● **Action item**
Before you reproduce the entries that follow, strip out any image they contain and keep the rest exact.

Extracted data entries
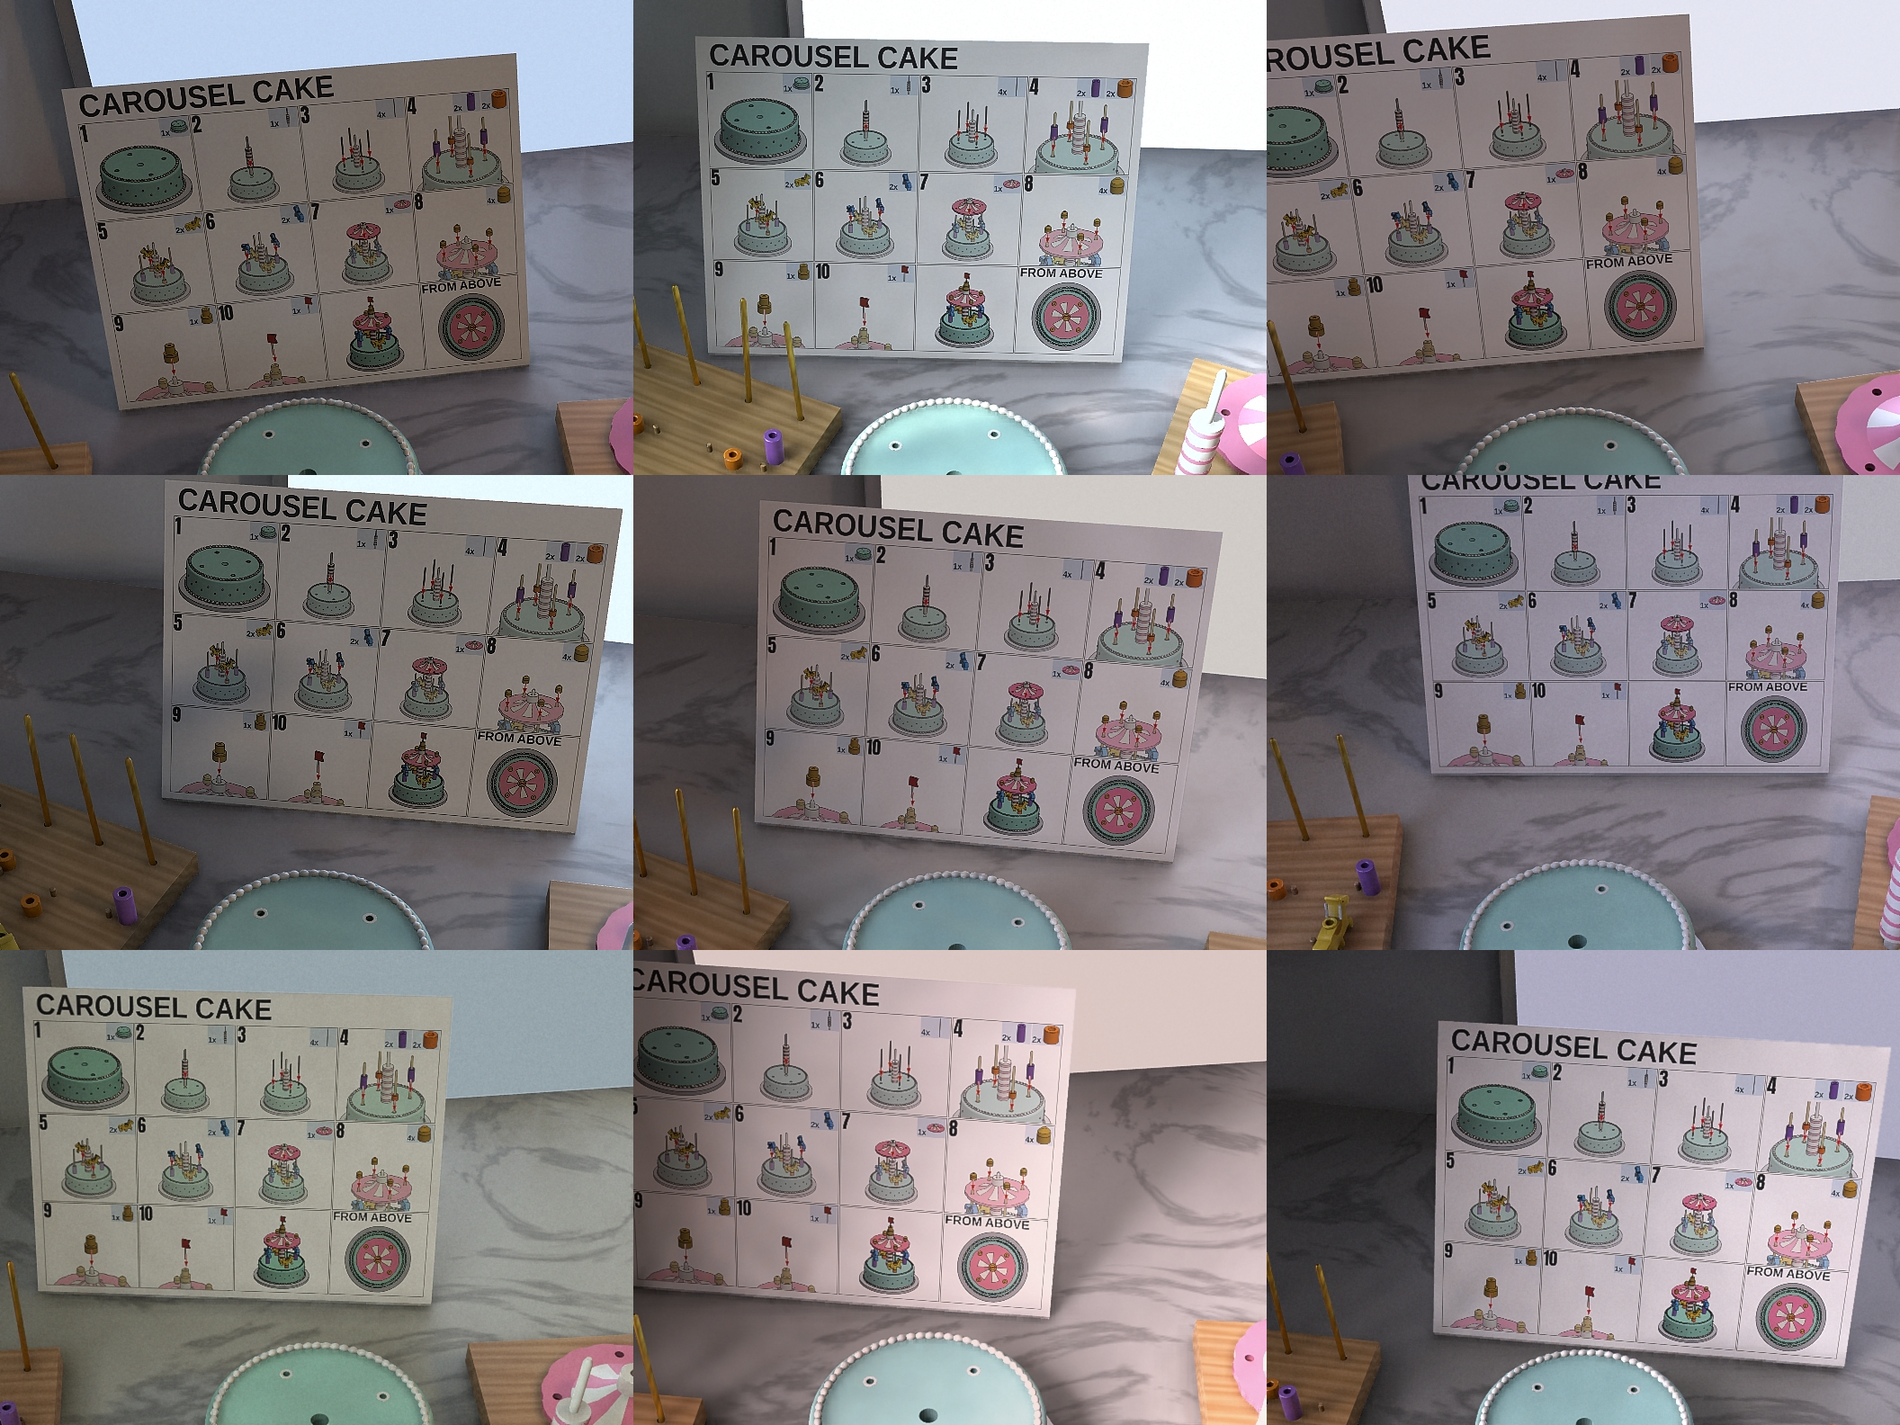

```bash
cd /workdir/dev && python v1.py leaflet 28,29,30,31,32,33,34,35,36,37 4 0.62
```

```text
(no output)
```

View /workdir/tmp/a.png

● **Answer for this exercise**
```bash
cd /workdir/dev && python v1.py leaflet 28,29,30,31,32,33,34,35,36,37 4 0.62
```

```text
(no output)
```

View /workdir/tmp/a.png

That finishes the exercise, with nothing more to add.